Während sie abstiegen, erhaschte sie aber auch nur Blicke auf
Kaninchen, Mäuse und Vögel. Es gab keine Anzeichen von
Fährten größerer Tiere, keine ihrer
charakteristischen Spuren.
    Schließlich machte sie eine große braune Narbe nahe
dem Flussufer aus. Rauch stieg an einem Dutzend Stellen auf, und sie
erkannte Bewegung, ein fahles Wimmeln wie Maden in einer Wunde. Aber
die Maden waren durcheinander wuselnde Leute, die durch die
große Entfernung so winzig wirkten.
    Allmählich verstand sie. Das war eine große,
ausgedehnte Siedlung, eine Stadt. Sie war erstaunt. Sie hatte noch
nie eine menschliche Siedlung in diesem Maßstab gesehen. Das
flaue Gefühl im Bauch wurde immer stärker, je näher
sie der Ansiedlung kamen.
    Noch bevor sie die Siedlung erreichten, trafen sie auf die
Leute.
    Sie waren alle kleinwüchsig, dunkelhäutig und gebeugt.

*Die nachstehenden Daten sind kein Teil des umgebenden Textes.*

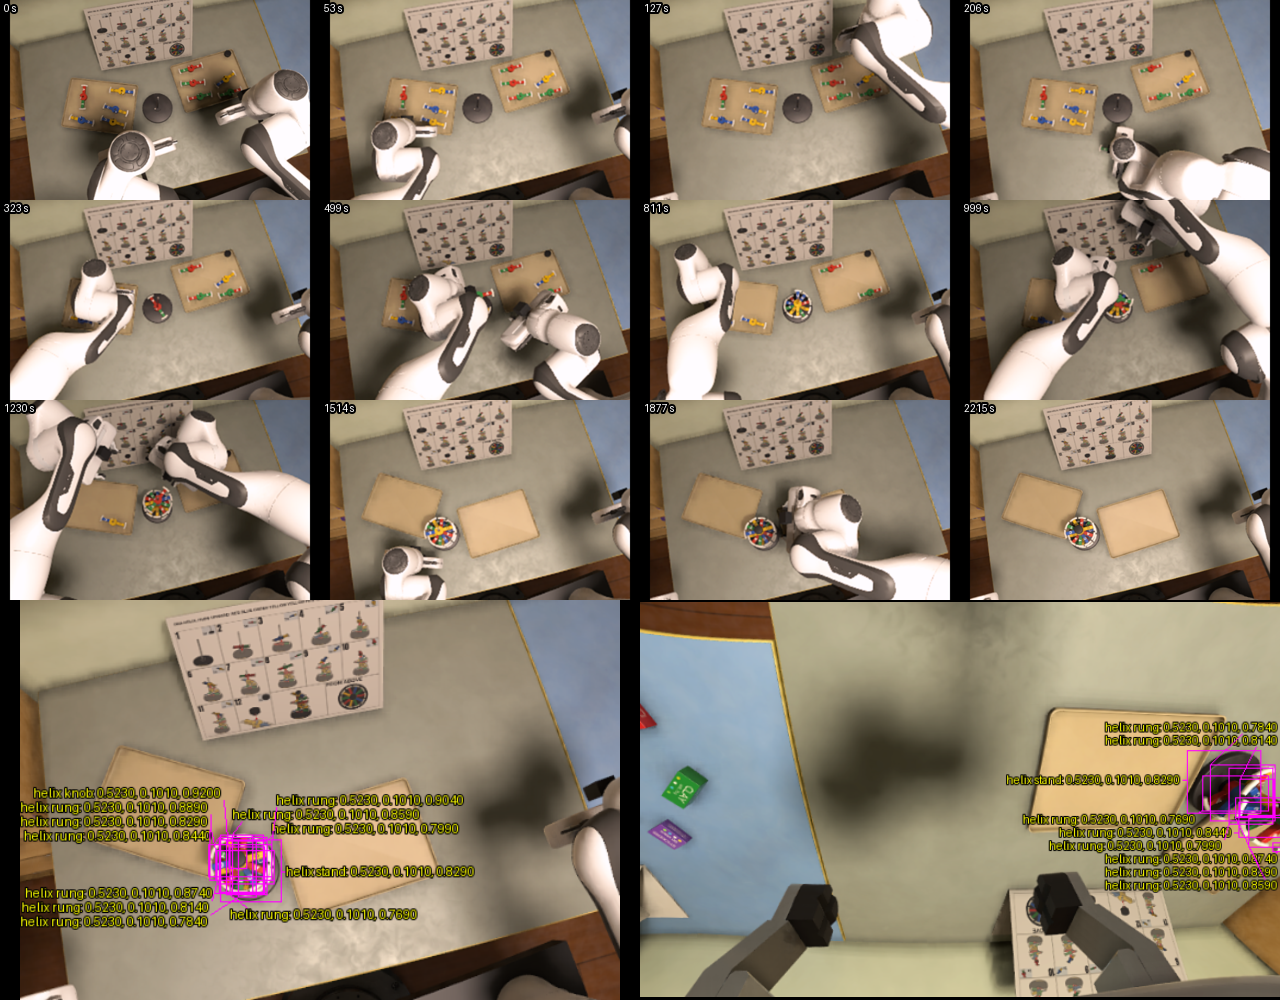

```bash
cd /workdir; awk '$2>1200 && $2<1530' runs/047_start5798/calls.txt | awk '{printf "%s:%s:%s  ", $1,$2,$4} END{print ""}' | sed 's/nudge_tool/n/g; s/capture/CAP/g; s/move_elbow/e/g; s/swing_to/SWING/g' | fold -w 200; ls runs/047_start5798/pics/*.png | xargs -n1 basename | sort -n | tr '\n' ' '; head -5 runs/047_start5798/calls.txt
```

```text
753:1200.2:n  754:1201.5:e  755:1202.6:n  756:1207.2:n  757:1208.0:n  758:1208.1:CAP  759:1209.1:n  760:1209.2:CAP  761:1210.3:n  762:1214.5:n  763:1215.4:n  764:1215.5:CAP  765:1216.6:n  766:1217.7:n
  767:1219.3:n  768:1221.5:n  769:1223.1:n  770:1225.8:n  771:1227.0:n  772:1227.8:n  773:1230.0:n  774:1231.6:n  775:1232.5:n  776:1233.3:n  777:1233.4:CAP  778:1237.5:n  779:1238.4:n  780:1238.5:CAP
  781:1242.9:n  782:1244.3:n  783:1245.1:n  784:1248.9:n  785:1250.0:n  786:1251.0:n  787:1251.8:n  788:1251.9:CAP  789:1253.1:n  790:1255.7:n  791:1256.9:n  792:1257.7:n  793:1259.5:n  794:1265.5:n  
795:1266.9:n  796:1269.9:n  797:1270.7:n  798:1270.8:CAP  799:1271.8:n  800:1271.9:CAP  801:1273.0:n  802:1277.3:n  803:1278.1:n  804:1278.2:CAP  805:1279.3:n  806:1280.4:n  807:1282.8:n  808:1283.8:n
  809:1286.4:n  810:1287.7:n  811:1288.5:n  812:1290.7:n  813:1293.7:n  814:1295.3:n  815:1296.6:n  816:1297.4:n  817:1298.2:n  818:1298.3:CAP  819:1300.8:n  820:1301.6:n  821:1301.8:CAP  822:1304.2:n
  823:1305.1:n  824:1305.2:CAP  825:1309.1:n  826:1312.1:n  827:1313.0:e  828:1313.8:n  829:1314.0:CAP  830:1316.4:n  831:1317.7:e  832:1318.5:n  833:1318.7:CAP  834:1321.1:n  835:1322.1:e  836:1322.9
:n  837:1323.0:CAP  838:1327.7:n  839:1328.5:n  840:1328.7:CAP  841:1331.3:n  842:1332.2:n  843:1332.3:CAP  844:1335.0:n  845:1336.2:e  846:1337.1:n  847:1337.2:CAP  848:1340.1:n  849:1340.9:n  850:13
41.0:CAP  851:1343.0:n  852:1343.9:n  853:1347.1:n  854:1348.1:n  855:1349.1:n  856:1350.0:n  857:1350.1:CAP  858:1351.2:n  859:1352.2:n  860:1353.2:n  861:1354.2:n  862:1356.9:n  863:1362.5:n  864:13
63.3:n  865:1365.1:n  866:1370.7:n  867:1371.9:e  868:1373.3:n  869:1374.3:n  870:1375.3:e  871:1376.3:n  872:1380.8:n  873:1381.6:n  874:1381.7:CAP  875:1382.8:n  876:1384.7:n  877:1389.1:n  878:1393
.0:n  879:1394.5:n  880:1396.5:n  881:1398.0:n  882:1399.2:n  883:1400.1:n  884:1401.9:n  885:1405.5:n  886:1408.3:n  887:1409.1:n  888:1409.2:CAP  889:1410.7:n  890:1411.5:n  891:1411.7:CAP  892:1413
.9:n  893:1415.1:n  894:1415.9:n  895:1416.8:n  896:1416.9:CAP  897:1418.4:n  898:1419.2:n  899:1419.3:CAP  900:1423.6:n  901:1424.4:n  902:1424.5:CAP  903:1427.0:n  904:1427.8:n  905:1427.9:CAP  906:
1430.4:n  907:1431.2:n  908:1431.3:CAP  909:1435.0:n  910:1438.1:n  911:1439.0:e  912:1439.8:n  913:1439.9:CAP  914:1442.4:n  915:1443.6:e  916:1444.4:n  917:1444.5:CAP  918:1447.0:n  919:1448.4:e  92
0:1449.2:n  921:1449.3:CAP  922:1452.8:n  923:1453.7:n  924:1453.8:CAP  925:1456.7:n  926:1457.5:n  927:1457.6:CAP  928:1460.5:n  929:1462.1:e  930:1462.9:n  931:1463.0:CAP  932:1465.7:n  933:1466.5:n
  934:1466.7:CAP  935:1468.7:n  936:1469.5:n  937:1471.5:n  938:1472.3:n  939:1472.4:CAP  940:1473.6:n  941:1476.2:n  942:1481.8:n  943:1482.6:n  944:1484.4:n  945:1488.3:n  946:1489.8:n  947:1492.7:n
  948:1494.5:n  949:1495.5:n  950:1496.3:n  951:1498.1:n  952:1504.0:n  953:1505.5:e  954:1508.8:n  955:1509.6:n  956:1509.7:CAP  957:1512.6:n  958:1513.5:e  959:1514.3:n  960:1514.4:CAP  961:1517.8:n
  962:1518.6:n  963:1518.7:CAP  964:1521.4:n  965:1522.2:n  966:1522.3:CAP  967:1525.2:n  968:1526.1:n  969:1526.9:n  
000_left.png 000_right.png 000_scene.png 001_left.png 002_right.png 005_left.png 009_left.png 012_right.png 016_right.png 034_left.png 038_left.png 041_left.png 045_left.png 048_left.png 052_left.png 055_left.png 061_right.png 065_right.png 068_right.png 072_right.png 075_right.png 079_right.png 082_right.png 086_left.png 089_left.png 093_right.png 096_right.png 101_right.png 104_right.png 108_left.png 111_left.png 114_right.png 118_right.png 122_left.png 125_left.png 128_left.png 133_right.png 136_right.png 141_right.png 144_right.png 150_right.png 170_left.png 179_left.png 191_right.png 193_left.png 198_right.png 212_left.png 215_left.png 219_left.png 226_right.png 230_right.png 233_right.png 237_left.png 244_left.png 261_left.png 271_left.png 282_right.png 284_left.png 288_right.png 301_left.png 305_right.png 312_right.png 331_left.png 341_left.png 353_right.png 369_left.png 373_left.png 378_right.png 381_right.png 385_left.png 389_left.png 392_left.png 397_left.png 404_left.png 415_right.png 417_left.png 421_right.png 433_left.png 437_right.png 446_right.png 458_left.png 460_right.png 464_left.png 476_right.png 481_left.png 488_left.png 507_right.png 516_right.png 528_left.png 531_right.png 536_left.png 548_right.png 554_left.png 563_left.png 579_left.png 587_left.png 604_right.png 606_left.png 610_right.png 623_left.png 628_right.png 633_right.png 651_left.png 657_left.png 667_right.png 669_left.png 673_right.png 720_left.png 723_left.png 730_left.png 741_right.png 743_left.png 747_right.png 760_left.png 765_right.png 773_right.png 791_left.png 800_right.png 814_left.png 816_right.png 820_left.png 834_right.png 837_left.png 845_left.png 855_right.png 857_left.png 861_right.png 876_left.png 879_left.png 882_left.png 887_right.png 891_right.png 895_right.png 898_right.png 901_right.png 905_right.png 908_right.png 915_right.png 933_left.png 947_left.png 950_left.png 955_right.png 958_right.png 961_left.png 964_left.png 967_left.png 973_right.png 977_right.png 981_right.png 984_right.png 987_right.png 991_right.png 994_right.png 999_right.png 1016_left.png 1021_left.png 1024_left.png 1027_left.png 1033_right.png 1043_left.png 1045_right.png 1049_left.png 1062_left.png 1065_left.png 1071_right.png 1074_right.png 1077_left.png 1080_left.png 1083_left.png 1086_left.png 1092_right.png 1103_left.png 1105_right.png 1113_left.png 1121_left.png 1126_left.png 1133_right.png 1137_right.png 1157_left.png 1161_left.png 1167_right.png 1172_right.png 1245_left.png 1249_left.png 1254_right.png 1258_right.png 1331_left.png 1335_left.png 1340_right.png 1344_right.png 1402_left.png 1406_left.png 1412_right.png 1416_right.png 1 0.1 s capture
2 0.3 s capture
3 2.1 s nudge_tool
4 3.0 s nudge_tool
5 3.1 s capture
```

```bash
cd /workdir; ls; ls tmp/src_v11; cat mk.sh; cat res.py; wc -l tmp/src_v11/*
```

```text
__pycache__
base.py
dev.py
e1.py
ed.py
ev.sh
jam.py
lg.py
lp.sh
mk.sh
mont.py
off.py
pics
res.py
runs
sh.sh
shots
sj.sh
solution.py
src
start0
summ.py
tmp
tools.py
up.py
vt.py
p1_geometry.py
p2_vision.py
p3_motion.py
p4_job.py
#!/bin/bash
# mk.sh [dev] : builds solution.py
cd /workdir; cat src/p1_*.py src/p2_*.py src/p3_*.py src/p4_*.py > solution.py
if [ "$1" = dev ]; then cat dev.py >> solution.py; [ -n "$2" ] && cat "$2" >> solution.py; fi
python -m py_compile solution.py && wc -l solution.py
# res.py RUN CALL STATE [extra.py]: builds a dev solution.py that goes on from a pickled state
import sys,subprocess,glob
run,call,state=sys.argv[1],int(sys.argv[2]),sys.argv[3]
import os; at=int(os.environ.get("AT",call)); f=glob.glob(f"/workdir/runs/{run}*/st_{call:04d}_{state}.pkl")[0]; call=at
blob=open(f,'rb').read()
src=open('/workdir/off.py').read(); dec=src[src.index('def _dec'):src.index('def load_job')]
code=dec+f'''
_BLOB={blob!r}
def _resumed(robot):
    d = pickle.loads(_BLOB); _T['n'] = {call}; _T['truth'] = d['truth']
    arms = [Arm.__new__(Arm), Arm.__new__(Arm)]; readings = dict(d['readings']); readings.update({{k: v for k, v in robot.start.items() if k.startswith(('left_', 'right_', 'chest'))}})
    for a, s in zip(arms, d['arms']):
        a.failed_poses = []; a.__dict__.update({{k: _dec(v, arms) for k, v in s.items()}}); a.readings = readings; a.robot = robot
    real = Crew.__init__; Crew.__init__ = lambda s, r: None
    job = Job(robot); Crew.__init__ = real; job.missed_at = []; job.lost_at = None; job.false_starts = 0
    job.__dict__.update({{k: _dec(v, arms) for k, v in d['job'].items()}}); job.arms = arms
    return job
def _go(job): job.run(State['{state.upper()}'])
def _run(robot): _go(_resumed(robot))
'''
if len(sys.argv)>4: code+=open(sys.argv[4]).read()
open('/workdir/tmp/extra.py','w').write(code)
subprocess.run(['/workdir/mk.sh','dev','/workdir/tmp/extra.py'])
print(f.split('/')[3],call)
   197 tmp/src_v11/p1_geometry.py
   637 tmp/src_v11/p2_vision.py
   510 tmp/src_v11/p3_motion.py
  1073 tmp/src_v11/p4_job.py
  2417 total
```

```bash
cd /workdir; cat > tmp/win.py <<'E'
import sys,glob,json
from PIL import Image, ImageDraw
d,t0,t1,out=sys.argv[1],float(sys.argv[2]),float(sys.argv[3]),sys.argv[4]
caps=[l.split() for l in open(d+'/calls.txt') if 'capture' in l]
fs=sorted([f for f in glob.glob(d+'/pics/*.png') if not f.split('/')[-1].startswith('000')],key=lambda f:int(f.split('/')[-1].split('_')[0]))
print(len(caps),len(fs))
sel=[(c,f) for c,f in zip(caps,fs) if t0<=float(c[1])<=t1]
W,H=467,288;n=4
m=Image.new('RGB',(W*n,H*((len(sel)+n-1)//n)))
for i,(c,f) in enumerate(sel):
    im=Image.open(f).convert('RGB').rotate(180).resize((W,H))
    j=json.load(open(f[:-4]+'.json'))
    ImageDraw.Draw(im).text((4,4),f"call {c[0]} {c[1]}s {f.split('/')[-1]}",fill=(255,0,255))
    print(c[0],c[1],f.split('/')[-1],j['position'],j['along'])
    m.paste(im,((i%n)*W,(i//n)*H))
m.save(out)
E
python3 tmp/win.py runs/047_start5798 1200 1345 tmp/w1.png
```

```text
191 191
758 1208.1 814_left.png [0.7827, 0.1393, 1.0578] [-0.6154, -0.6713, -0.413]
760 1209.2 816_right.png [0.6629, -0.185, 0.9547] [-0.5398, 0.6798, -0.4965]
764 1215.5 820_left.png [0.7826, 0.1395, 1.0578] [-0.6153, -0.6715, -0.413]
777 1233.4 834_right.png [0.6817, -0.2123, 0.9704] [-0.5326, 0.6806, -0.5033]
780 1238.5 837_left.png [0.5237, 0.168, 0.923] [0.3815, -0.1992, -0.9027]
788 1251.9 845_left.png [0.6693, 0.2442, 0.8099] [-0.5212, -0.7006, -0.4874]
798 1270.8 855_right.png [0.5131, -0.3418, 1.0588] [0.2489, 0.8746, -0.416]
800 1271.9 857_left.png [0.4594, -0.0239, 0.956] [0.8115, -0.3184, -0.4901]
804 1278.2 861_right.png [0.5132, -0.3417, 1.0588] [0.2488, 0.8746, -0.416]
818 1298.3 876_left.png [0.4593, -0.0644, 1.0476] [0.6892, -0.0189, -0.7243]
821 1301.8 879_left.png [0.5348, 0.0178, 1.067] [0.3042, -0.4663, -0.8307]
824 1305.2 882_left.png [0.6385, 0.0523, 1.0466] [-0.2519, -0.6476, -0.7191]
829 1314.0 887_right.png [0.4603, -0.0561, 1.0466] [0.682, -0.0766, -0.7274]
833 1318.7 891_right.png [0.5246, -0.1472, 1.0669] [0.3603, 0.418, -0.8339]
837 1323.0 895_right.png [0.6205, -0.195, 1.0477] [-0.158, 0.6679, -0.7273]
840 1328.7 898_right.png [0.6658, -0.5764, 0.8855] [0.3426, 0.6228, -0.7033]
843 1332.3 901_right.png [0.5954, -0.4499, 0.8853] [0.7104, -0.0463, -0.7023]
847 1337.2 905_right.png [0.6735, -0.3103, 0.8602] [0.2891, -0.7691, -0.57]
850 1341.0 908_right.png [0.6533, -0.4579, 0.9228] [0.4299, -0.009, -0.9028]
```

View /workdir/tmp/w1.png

Und Männer, Frauen und Kinder gleichermaßen bearbeiteten
den Boden. Juna hatte etwas Derartiges noch nie gesehen. An einer
Stelle hatten sie sich gebückt und kratzten mit in Holz
gefassten Steinwerkzeugen auf dem kahlen Boden. Ein Stück weiter
war eine üppige Wiese, wo die Leute Grashalme auszupften und in
Körben und Schalen legten. Ein paar schauten auf, als sie
vorbeikam und zeigten eine trübe Neugier.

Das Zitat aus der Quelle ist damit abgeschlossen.